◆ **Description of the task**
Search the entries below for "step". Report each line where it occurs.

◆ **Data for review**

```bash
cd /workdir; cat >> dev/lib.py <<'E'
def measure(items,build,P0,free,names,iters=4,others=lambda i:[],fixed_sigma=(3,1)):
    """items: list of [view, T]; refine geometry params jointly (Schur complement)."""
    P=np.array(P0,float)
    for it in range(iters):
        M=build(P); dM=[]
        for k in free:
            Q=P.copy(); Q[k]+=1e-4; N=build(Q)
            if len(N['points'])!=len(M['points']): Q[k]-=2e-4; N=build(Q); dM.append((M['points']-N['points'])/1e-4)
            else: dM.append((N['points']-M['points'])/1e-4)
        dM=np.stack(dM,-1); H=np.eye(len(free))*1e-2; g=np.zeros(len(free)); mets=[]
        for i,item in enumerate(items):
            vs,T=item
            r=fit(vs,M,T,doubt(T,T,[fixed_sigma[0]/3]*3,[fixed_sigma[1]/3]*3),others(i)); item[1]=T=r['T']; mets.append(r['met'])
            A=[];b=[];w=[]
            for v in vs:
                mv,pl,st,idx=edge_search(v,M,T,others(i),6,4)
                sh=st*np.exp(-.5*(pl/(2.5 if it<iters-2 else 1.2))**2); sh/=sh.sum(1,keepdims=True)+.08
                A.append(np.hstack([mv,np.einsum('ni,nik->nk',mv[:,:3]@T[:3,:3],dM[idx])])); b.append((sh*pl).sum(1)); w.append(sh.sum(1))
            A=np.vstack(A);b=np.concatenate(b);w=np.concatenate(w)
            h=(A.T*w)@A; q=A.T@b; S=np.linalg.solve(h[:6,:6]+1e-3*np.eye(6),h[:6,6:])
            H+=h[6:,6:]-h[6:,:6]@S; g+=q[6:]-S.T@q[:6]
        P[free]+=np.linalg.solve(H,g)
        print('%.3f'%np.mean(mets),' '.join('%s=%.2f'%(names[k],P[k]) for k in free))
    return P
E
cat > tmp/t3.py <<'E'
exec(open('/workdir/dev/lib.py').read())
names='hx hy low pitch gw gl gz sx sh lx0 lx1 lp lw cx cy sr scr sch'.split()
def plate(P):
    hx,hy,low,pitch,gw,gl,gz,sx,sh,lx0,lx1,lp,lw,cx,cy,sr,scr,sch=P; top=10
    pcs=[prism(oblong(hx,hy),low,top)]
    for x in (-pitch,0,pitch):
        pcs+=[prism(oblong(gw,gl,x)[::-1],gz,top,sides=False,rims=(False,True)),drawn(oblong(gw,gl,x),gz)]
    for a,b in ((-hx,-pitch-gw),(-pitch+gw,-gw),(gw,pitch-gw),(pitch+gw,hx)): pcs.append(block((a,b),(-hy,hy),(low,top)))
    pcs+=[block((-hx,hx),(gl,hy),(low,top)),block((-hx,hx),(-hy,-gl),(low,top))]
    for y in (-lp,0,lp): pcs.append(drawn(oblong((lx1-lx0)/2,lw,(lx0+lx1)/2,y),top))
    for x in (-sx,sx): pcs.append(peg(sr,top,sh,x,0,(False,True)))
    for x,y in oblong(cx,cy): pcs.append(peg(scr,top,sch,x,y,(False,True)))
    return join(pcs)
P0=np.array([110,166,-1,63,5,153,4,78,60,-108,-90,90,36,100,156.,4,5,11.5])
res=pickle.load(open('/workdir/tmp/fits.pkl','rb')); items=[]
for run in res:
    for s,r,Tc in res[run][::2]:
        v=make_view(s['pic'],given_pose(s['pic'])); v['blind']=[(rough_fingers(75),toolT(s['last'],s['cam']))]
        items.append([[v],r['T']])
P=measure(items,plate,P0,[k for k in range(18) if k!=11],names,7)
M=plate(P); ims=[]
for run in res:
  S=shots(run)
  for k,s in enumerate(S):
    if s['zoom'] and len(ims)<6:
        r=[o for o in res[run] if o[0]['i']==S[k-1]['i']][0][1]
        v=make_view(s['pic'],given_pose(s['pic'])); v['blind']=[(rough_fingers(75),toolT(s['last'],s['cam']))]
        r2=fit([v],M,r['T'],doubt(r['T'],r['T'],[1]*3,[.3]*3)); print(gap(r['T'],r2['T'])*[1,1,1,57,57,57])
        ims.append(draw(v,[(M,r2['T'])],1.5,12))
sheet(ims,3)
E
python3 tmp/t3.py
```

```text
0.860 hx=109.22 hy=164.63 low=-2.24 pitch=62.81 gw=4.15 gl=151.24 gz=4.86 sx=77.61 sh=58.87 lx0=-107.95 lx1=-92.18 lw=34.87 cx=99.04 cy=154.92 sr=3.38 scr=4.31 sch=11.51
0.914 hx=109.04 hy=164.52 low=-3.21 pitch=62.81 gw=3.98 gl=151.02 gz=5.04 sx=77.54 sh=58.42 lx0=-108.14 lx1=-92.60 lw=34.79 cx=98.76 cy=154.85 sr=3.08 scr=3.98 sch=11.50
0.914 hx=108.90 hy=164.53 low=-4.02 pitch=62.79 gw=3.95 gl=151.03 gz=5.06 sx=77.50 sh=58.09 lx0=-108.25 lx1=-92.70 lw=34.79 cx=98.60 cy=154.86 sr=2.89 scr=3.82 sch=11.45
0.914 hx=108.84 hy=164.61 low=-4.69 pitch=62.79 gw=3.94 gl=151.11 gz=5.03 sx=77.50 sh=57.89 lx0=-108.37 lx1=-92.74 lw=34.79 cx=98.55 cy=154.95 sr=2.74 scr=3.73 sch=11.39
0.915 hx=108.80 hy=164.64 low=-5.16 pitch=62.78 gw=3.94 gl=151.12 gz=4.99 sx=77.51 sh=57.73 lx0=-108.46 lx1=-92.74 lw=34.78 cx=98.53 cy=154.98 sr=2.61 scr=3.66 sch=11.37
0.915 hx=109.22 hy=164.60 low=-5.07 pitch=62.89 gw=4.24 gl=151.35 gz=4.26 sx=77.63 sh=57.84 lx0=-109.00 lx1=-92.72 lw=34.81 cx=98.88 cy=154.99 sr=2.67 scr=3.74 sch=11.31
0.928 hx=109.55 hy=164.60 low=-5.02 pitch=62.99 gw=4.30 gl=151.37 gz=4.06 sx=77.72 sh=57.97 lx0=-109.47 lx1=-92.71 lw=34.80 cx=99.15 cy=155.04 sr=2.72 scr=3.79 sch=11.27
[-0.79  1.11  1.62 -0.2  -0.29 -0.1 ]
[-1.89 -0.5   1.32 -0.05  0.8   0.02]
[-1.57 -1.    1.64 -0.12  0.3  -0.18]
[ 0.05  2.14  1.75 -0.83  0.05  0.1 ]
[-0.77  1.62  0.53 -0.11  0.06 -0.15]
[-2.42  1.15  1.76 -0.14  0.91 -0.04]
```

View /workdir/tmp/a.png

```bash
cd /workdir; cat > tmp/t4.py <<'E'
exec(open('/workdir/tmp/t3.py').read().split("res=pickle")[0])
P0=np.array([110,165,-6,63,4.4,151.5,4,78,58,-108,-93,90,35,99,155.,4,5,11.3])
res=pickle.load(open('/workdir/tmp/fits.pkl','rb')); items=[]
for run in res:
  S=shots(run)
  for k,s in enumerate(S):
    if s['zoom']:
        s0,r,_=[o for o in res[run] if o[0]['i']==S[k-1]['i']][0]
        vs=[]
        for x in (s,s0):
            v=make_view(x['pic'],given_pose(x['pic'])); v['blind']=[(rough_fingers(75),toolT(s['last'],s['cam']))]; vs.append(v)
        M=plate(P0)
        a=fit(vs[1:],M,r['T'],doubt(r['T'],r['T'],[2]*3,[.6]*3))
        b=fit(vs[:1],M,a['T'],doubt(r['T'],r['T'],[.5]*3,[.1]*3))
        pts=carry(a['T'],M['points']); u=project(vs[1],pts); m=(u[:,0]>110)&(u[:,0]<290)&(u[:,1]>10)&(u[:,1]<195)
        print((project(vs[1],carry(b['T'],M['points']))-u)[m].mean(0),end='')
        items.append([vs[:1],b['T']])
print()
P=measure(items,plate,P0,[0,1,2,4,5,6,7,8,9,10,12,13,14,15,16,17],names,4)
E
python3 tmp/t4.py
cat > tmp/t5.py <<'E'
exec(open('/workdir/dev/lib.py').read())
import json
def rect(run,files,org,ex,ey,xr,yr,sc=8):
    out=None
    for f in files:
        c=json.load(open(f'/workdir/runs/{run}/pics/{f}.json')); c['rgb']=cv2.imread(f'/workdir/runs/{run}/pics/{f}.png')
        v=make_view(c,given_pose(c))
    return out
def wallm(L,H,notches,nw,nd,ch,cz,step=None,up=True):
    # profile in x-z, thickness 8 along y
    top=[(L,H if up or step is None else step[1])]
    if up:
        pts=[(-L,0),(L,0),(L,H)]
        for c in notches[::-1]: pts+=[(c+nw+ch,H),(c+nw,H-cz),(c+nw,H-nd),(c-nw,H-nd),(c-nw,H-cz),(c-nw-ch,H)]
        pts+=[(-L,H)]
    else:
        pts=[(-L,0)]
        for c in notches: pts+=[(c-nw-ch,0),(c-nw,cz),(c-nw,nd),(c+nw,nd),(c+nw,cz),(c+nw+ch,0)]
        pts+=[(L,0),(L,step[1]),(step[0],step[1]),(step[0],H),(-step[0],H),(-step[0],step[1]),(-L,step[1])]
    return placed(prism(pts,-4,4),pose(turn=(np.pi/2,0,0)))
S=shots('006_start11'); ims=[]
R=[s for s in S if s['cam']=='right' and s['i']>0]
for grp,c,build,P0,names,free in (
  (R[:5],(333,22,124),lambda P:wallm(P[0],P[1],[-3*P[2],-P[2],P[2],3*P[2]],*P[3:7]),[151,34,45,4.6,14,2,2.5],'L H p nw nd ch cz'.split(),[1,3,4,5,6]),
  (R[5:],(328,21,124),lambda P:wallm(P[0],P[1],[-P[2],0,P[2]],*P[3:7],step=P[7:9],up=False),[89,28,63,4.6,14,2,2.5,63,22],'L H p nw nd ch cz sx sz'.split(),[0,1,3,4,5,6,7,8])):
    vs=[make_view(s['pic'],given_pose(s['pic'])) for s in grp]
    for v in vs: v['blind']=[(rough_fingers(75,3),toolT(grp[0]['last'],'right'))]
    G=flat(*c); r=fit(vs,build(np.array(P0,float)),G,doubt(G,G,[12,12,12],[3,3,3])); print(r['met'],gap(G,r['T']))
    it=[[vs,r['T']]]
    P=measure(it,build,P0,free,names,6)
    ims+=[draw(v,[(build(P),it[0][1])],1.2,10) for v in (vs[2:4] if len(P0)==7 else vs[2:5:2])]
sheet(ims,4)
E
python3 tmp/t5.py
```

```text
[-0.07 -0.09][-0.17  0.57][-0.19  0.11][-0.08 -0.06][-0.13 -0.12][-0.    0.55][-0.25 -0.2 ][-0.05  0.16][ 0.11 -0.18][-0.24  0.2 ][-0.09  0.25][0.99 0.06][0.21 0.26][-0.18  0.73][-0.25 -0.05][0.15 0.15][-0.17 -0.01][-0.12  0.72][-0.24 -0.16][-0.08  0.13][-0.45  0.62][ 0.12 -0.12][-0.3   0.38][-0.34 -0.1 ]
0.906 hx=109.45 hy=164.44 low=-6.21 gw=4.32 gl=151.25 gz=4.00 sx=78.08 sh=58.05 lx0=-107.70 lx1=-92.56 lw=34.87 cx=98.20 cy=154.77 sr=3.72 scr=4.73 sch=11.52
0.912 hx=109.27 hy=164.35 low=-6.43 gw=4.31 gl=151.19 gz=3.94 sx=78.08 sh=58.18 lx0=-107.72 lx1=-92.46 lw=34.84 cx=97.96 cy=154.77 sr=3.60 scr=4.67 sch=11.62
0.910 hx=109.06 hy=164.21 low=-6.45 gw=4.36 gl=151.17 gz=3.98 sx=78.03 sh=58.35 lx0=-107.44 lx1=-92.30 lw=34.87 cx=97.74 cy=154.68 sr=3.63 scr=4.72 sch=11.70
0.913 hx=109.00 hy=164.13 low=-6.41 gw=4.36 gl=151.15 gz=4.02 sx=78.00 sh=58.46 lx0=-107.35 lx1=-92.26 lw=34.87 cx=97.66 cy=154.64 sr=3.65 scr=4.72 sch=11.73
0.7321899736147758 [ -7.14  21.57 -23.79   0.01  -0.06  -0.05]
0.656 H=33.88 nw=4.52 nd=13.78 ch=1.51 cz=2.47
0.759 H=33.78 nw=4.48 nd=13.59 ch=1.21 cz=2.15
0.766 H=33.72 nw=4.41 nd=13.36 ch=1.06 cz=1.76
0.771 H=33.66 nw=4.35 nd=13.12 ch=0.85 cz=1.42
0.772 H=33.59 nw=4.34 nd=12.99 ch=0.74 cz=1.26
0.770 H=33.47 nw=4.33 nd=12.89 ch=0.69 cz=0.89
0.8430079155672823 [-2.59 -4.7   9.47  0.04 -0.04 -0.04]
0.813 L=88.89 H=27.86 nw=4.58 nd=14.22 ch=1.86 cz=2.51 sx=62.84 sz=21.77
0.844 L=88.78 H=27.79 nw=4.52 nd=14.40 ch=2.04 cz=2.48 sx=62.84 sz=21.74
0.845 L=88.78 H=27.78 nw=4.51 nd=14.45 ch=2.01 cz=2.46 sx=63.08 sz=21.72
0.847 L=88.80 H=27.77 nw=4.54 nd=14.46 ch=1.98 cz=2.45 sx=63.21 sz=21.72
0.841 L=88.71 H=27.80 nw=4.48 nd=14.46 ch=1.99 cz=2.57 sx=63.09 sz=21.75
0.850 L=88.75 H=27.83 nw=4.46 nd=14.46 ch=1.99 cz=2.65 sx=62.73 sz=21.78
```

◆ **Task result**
def wallm(L,H,notches,nw,nd,ch,cz,step=None,up=True):
    top=[(L,H if up or step is None else step[1])]
        pts+=[(L,0),(L,step[1]),(step[0],step[1]),(step[0],H),(-step[0],H),(-step[0],step[1]),(-L,step[1])]
  (R[5:],(328,21,124),lambda P:wallm(P[0],P[1],[-P[2],0,P[2]],*P[3:7],step=P[7:9],up=False),[89,28,63,4.6,14,2,2.5,63,22],'L H p nw nd ch cz sx sz'.split(),[0,1,3,4,5,6,7,8])):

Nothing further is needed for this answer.